Archive for the ‘Policy’ Category

Thinking About Location-Aware Apps?

October 19, 2010 Leave a comment

Then please, check out this white paper I co-authored recently with Janet Jaiswal, Director of Enterprise at TRUSTe.  TRUSTe is one of the few organizations that offers a privacy certification for mobile apps and services.  Over the last few months, I’ve been working with TRUSTe on their mobile privacy certification program. In this white paper, Janet and I zero in on geo-location – exploring the market dynamics, privacy concerns and some best practices around location-aware apps and services, and the hot new area of “geo-marketing.”

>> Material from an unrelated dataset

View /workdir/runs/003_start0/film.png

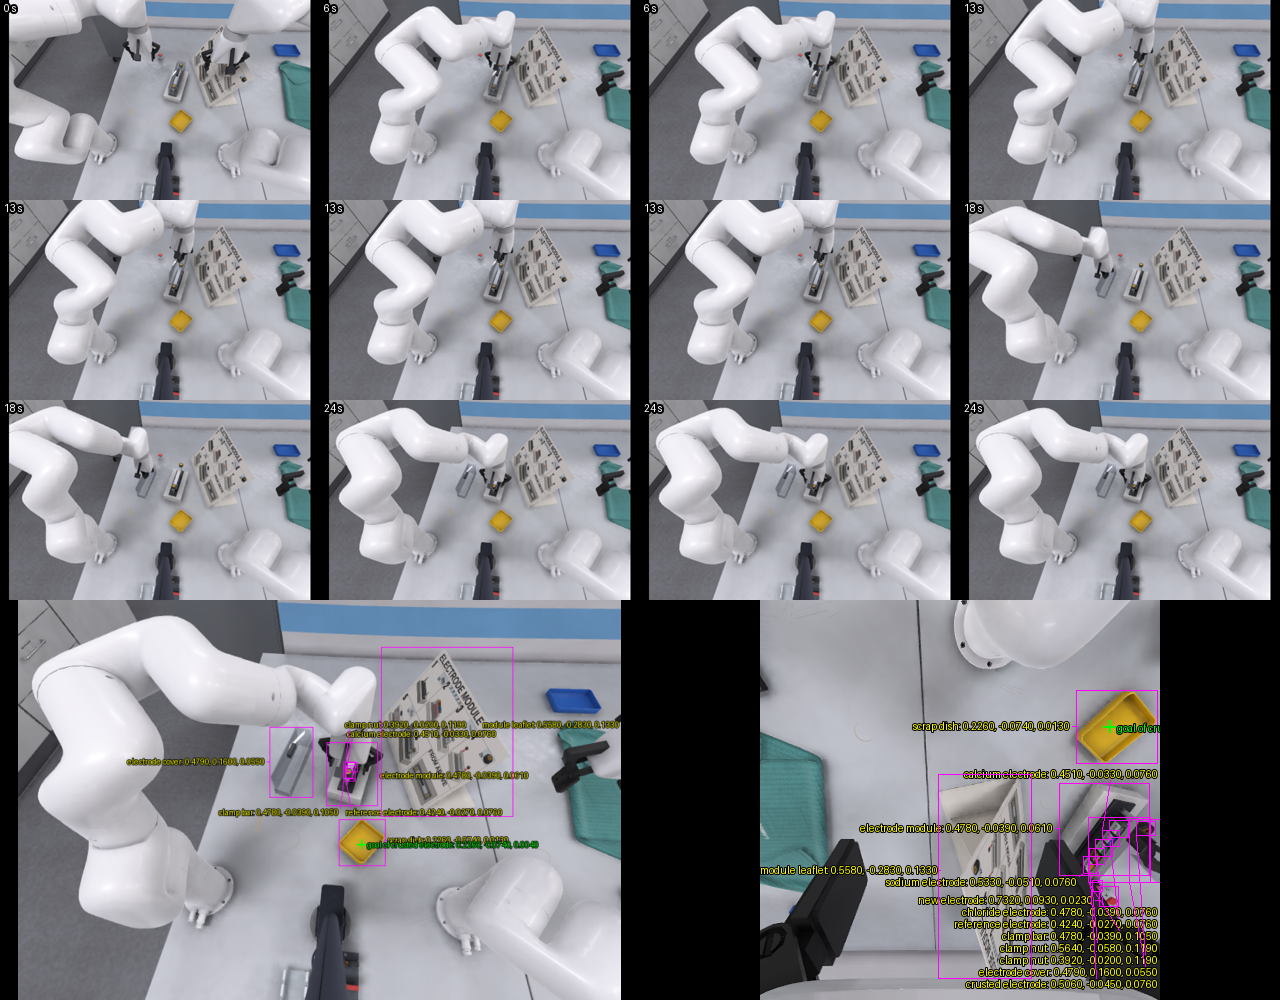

CWAG Panel touches on the challenges of Privacy 3.0

Yesterday, the Conference of Western Attorneys General (“CWAG”) hosted a superb panel entitled “Privacy 3.0 – Emerging Enforcement & Policy Issues” at their annual meeting in Santa Fe, NM.  Featured on the panel were FTC Commissioner Julie Brill, Assistant AG Shannon Smith of the Washington Attorney General’s Office, Professor Chris Hoofnagle of UC Berkeley Law School and Professor Paul Ohm of the University of Colorado’s Law School.

The panelists discussed the enforcement approach to privacy and data security in the 1.0 (notice and choice) and 2.0 (harm-based analysis) eras – and how this approach may need to change in the current age given continuing challenges: the emergence of scholarship showing that “anonymization” is a fallacy, the continuing struggle to create clarity around key terms used in privacy, and the need to educate consumers about basic privacy concepts.  The panel also discussed the States’ approach to some of these developments – such as the Massachusetts data law.

You can view the full webcast on CWAG’s site.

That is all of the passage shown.